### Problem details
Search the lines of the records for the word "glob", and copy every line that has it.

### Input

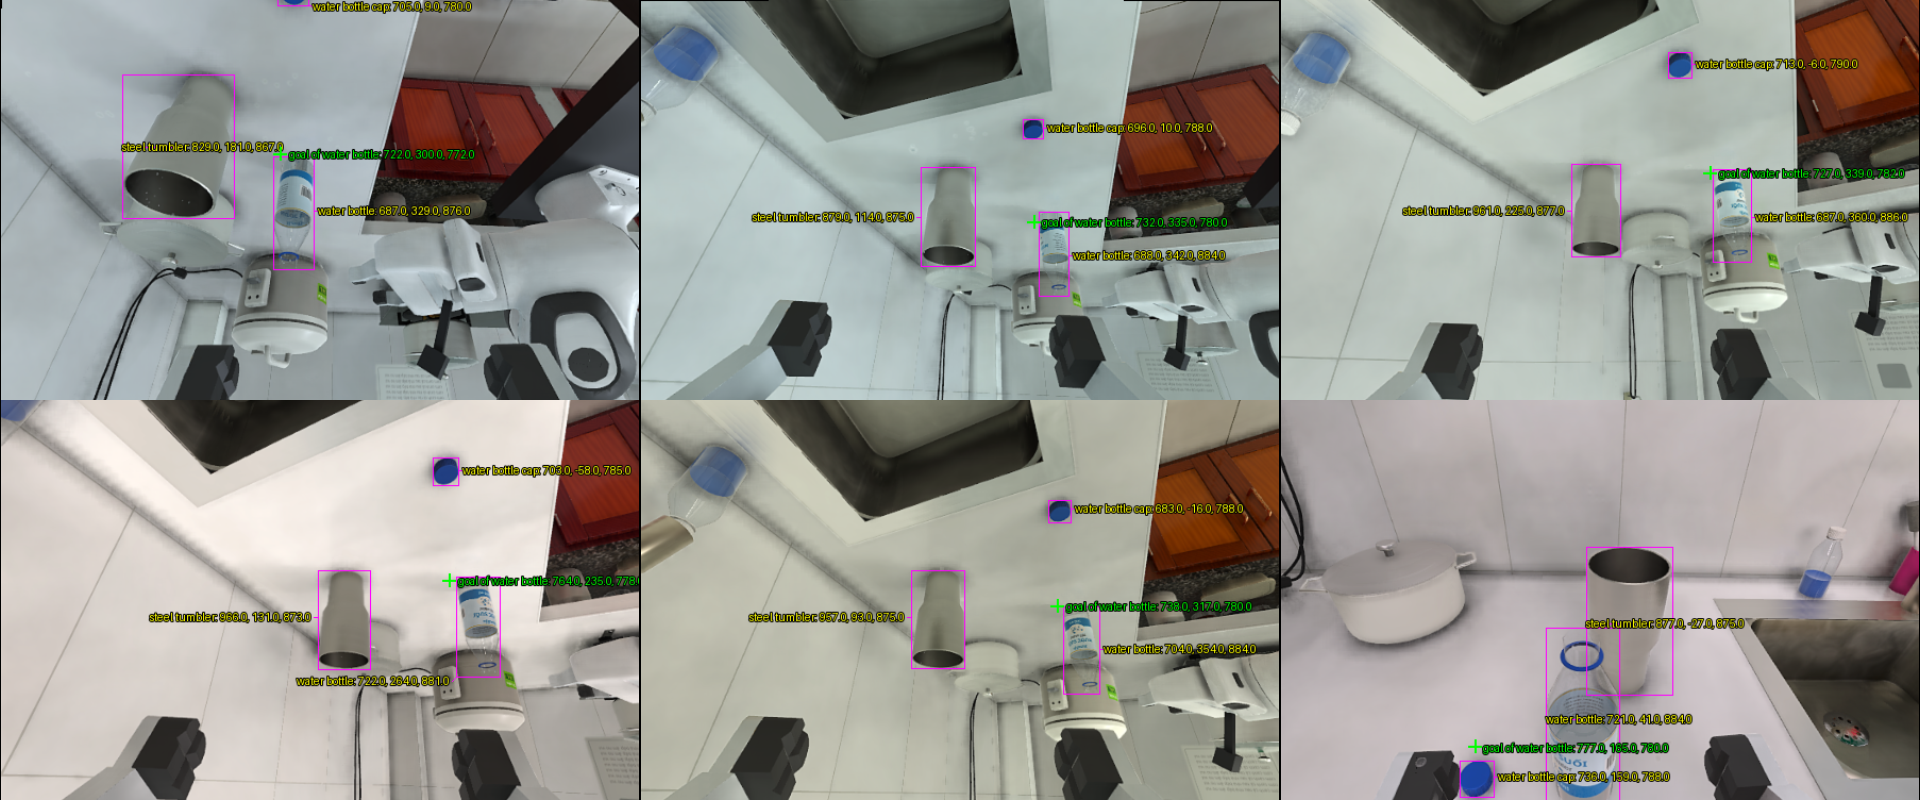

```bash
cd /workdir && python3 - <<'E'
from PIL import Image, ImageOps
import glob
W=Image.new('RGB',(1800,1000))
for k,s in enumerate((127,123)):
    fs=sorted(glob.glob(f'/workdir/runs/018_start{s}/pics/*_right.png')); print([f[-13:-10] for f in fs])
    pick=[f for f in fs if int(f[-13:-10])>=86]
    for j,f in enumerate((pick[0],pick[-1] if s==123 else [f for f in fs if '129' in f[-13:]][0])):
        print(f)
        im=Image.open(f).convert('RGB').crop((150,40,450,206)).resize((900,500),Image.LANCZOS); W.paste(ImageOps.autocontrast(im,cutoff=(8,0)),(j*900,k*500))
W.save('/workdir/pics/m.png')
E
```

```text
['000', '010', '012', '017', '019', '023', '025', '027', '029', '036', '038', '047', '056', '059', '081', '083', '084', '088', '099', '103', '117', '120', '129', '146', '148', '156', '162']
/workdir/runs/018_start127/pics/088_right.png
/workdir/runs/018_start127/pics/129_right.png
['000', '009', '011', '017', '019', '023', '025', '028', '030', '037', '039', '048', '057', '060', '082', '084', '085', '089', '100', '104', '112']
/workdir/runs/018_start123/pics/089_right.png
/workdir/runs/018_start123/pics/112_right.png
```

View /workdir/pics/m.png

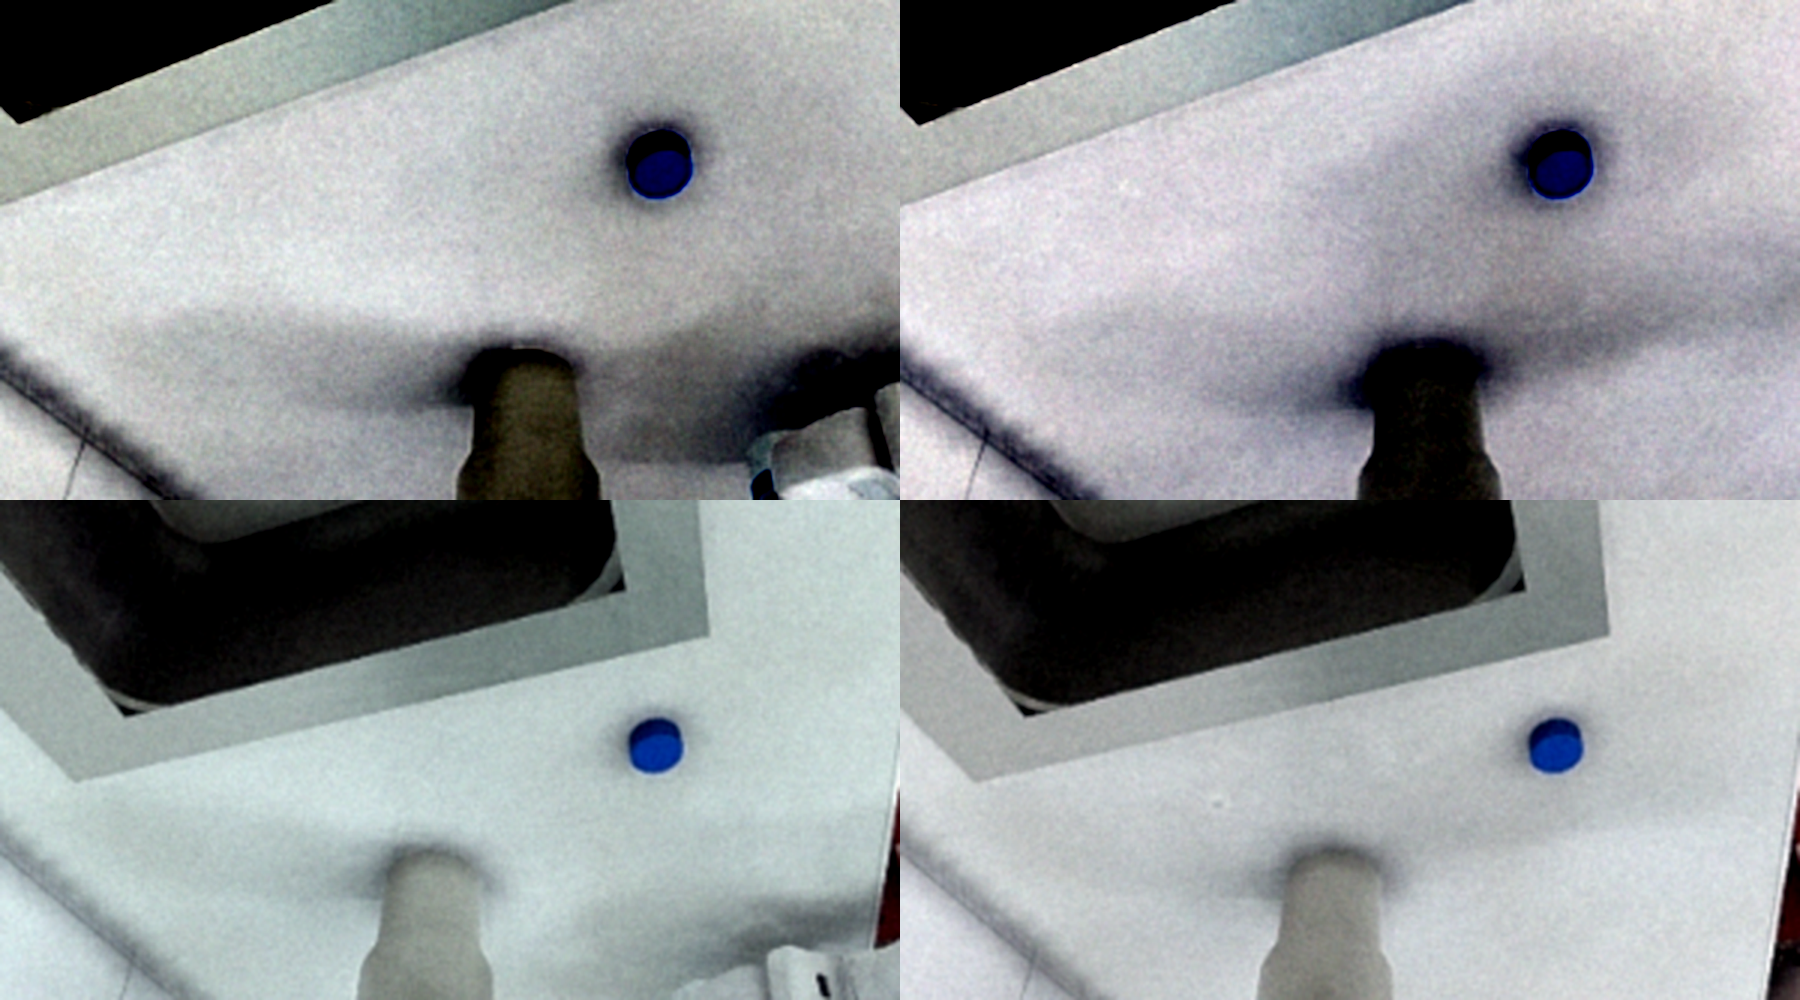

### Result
import glob
    fs=sorted(glob.glob(f'/workdir/runs/018_start{s}/pics/*_right.png')); print([f[-13:-10] for f in fs])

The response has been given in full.